Sunday, the Nord – Pas-de-Calais (Hazebrouck) might well have a new feather in its hat in the shape of a new entry in the Guinness Book of Records: for the largest cone of chips in living history. And it won’t be a first. Nor last. There’s been an outbreak of records (or attempts), not all of which have found their way into the famous book.
Have you ever tried to prepare as many Welsh Rabbits in one hour? A “Calaisian”, [a bloke from Calais], and chef on a Hovercraft, tried his hand at this in 2011. He managed to dish up one hundred and six of them. He only needed a hundred to get his name into the famous book…which never says if they were edible or not.
If “Hazebrouckois” [men and women from Hazebrouck] want to smash the record for the largest cone of chips ever, it’s because chips inspire the most daring Northerners in general. Remember back in 2009: the locals fried the longest chip the world had ever laid its eyes on (in French). A 34 centimetres long (13.4″) chip. Not the sort of chip that fits into yer average deep fryer.
David Synave, a karate expert from Coutiches, is as supple as they come. And just as accurate. His attempt to break a world record? It was for kicking plastic goblets off the top of his trustful friend’s head! (video)-. And he succeeded as he managed to take out 89 innocent goblets in a minute to enter the Guinness Book of Records, thereby sending an Italian home with his tail between his legs who had only managed to knock off 59 goblets…
A “gainée”, in the local dialect of Boulogne-sur-Mer, means “fish soup”. The local club “Cents Cravates” [The Club of a Hundred Ties] pulled off the biggest exploit by preparing more than 3,700 liters of it (video)… Yum Yum Gimme Some.
Even though Michel Pruvost is a Picard [a bloke from Picardy], he is well-known to Northerners in particular for his shows on Weo. The accordionist is also a world record holder. In the Eighties, he jammed for 177 hours and 30 minutes with his accordion, a physical exploit which launched his career…
With more than 60 kilometers of scarf knitted over the whole of France and joined together in one place, Fourmies had achieved the buzz it wanted at home and abroad. A big knees up was planned last year in anticipation of their entry into the Guinness Book of Records. Except that the person in charge at the Guinness Book of Records for this particular entry was sacked in the meantime and the would-be record was scuppered with him. The reason: he spent too much time “bleating on” about wool! (In French)

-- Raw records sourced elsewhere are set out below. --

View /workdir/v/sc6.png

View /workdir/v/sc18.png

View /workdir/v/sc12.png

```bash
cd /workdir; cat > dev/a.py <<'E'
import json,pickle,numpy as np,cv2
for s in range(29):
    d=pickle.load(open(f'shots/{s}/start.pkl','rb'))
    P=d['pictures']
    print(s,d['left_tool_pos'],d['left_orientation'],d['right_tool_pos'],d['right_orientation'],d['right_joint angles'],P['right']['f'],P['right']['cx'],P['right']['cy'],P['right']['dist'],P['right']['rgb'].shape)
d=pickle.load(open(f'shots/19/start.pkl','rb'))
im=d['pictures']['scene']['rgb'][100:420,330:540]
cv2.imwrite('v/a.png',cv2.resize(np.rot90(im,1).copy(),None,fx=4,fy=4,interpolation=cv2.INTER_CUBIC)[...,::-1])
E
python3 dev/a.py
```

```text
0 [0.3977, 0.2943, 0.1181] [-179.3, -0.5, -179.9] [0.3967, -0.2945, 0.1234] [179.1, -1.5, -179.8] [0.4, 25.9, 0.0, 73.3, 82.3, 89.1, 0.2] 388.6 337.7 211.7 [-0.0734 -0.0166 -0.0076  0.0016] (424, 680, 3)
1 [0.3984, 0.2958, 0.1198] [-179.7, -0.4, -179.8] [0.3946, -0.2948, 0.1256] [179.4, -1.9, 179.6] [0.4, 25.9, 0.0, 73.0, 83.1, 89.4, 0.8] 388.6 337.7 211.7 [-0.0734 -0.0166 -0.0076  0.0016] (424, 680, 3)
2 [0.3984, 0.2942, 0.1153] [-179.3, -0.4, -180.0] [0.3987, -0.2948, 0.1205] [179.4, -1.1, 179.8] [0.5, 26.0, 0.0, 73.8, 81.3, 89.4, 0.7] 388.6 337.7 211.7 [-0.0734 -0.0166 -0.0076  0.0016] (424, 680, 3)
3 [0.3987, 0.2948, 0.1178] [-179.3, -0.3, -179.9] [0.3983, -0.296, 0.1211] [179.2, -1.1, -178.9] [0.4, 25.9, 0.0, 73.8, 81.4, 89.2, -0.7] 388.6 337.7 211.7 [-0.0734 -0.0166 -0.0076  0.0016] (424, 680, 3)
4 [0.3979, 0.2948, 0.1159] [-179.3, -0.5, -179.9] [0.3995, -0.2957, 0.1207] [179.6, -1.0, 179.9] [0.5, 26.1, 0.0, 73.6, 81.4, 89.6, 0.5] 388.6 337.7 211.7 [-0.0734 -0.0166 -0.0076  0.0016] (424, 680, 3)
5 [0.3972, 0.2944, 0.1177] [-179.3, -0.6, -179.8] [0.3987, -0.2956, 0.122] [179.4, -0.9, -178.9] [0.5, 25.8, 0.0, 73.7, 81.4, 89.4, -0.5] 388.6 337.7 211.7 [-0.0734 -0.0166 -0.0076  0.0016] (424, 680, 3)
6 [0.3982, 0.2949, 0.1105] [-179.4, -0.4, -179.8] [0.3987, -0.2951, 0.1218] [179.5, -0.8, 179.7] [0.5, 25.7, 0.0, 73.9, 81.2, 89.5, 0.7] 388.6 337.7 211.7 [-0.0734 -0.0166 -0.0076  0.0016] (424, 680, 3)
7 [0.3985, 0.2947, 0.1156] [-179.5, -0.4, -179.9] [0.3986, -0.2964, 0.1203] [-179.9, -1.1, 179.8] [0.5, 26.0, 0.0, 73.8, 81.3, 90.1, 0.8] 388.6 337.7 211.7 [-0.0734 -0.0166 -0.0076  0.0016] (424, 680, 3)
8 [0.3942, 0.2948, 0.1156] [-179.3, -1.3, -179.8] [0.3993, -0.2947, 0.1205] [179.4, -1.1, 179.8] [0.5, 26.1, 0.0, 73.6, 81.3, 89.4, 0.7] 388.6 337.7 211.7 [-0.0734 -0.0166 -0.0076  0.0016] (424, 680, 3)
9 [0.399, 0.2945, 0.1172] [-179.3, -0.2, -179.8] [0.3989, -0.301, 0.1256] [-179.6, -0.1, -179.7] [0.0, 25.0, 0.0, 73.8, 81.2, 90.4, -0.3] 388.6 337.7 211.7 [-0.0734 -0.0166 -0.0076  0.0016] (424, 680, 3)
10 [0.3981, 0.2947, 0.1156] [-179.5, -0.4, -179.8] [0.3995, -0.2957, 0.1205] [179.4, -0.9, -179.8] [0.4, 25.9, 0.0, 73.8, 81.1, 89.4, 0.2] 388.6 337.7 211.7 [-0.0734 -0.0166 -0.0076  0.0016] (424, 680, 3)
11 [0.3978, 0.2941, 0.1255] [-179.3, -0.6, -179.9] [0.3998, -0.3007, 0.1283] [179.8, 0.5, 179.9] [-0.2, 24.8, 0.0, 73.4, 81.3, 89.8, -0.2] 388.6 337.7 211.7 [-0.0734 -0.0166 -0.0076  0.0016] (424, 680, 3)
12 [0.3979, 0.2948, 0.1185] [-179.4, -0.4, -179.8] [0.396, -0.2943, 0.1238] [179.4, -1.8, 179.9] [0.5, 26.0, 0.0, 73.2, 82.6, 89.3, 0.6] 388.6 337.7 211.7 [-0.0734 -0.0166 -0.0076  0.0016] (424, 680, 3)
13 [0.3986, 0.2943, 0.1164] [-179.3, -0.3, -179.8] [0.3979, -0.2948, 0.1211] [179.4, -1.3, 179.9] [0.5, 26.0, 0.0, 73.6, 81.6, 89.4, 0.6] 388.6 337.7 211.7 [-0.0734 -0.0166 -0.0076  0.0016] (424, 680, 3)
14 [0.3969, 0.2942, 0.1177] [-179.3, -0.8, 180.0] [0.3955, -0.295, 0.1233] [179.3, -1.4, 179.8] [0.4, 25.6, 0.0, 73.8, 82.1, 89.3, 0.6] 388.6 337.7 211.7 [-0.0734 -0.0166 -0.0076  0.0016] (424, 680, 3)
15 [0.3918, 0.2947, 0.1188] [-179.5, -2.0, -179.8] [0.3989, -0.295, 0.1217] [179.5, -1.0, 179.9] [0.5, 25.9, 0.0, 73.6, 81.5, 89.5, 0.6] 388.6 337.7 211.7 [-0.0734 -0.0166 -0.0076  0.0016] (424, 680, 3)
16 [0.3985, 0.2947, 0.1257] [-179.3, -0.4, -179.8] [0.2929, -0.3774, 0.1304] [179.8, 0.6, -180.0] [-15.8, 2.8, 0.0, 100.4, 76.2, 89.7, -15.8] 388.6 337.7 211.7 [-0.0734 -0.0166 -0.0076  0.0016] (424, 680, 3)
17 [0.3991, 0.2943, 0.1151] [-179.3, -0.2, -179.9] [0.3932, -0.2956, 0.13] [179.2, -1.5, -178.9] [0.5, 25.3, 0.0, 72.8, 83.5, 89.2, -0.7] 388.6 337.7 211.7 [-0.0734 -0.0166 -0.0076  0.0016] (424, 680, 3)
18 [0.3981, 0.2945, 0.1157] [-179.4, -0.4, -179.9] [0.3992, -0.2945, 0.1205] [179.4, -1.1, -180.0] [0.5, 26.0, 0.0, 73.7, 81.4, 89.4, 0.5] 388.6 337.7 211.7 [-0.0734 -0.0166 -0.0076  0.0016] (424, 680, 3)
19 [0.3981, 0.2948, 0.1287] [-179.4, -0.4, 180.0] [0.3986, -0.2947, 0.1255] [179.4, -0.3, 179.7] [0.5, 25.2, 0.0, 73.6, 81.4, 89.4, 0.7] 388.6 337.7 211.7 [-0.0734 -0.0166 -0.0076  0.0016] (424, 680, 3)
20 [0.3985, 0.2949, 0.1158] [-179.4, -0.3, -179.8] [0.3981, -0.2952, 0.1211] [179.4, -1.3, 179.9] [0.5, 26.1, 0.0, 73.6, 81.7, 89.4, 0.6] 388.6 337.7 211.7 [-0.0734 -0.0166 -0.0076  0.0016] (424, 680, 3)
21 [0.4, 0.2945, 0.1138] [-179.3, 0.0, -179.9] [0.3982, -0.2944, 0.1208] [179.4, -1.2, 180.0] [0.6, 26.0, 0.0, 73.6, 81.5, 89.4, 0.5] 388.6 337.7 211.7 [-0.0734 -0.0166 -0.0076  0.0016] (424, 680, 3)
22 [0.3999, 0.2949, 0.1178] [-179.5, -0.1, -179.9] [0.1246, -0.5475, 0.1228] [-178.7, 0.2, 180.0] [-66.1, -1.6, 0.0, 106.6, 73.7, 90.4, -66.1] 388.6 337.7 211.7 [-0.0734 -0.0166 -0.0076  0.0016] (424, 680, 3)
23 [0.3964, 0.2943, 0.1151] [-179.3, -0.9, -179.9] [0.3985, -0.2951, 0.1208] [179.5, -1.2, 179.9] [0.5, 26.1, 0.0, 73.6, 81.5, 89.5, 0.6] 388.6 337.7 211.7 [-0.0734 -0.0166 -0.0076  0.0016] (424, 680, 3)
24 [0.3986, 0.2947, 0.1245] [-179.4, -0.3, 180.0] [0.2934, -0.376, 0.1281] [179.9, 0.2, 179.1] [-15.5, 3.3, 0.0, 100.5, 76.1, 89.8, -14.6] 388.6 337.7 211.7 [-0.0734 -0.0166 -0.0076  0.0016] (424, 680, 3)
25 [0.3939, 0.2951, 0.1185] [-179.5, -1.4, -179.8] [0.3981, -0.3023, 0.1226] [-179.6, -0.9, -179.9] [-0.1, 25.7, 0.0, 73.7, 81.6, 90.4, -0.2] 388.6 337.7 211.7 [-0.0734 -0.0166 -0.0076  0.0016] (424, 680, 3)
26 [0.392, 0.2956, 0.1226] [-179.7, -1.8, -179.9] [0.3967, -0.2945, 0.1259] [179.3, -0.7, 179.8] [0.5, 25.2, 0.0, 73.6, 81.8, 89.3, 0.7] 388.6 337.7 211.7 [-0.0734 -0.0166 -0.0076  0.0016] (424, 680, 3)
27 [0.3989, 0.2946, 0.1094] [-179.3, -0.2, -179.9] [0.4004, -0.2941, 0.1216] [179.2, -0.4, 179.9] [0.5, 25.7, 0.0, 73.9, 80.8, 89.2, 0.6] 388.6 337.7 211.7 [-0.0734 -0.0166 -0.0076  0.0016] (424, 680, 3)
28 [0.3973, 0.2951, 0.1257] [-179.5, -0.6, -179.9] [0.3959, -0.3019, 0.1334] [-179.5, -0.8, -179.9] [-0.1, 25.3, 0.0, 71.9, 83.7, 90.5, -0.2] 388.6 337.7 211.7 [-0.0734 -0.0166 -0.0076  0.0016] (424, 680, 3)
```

Enough to turn your stomach. In Vaudricourt, the Rotary-Club wanted to give a little publicity to the local chocolate exhibition. What could be better than a little world record to get people talking about it. The exploit was recognized by the Guinness Book, the Northerners having succeeded in whipping up a 142 kilos mousse…
Record breaking is good publicity for brand names. So, hypermarkets like Auchan in Arras sometimes get into the act. In 2011, the employees of the Mulliez Empire flagship made a sugar tart that was 103.07 meters long (in French). 260 kilos of dough went into it!